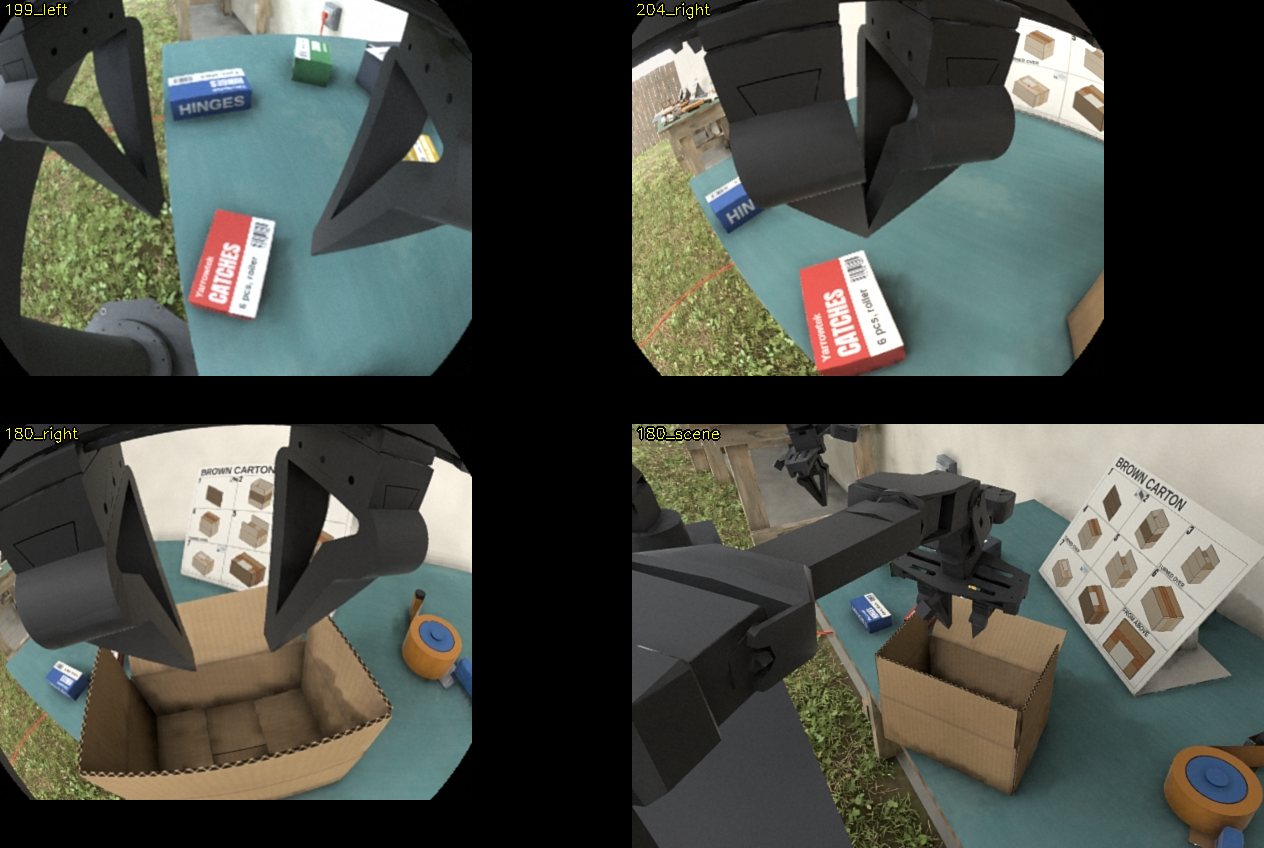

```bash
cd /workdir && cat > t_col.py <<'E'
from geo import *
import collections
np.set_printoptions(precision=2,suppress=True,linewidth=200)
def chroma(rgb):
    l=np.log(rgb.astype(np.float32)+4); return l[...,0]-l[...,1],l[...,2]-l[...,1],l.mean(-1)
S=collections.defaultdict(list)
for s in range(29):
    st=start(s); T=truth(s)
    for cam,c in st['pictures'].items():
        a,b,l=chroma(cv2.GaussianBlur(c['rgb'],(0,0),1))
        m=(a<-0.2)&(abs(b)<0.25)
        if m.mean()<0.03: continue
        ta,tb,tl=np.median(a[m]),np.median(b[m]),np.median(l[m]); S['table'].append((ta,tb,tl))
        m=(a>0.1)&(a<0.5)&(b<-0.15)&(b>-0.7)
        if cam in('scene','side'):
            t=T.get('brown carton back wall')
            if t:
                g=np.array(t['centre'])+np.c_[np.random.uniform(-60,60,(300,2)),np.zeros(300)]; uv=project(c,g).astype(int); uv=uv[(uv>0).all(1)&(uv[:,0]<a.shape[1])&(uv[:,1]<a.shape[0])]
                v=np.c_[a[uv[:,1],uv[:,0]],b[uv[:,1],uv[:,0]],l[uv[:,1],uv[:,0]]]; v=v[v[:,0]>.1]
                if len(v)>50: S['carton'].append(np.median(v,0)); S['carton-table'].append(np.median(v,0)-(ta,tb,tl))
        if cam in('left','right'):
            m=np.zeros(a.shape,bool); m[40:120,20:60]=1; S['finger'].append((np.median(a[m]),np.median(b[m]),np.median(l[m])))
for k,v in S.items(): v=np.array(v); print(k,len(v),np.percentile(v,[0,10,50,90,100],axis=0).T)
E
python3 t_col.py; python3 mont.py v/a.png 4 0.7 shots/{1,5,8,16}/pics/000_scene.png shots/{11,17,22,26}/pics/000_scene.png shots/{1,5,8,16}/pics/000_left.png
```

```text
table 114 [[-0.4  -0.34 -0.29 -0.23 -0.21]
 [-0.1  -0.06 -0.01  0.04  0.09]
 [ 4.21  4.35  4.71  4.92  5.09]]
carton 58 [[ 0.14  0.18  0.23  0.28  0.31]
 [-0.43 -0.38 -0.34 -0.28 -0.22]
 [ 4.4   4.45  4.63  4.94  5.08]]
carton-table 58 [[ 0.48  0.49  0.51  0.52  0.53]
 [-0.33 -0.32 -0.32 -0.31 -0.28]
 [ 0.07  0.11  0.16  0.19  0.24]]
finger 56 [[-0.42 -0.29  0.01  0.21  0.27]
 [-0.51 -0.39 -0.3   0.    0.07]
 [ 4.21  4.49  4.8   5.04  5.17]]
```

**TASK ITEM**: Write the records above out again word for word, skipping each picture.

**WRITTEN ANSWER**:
```bash
cd /workdir && cat > t_col.py <<'E'
from geo import *
import collections
np.set_printoptions(precision=2,suppress=True,linewidth=200)
def chroma(rgb):
    l=np.log(rgb.astype(np.float32)+4); return l[...,0]-l[...,1],l[...,2]-l[...,1],l.mean(-1)
S=collections.defaultdict(list)
for s in range(29):
    st=start(s); T=truth(s)
    for cam,c in st['pictures'].items():
        a,b,l=chroma(cv2.GaussianBlur(c['rgb'],(0,0),1))
        m=(a<-0.2)&(abs(b)<0.25)
        if m.mean()<0.03: continue
        ta,tb,tl=np.median(a[m]),np.median(b[m]),np.median(l[m]); S['table'].append((ta,tb,tl))
        m=(a>0.1)&(a<0.5)&(b<-0.15)&(b>-0.7)
        if cam in('scene','side'):
            t=T.get('brown carton back wall')
            if t:
                g=np.array(t['centre'])+np.c_[np.random.uniform(-60,60,(300,2)),np.zeros(300)]; uv=project(c,g).astype(int); uv=uv[(uv>0).all(1)&(uv[:,0]<a.shape[1])&(uv[:,1]<a.shape[0])]
                v=np.c_[a[uv[:,1],uv[:,0]],b[uv[:,1],uv[:,0]],l[uv[:,1],uv[:,0]]]; v=v[v[:,0]>.1]
                if len(v)>50: S['carton'].append(np.median(v,0)); S['carton-table'].append(np.median(v,0)-(ta,tb,tl))
        if cam in('left','right'):
            m=np.zeros(a.shape,bool); m[40:120,20:60]=1; S['finger'].append((np.median(a[m]),np.median(b[m]),np.median(l[m])))
for k,v in S.items(): v=np.array(v); print(k,len(v),np.percentile(v,[0,10,50,90,100],axis=0).T)
E
python3 t_col.py; python3 mont.py v/a.png 4 0.7 shots/{1,5,8,16}/pics/000_scene.png shots/{11,17,22,26}/pics/000_scene.png shots/{1,5,8,16}/pics/000_left.png
```

```text
table 114 [[-0.4  -0.34 -0.29 -0.23 -0.21]
 [-0.1  -0.06 -0.01  0.04  0.09]
 [ 4.21  4.35  4.71  4.92  5.09]]
carton 58 [[ 0.14  0.18  0.23  0.28  0.31]
 [-0.43 -0.38 -0.34 -0.28 -0.22]
 [ 4.4   4.45  4.63  4.94  5.08]]
carton-table 58 [[ 0.48  0.49  0.51  0.52  0.53]
 [-0.33 -0.32 -0.32 -0.31 -0.28]
 [ 0.07  0.11  0.16  0.19  0.24]]
finger 56 [[-0.42 -0.29  0.01  0.21  0.27]
 [-0.51 -0.39 -0.3   0.    0.07]
 [ 4.21  4.49  4.8   5.04  5.17]]
```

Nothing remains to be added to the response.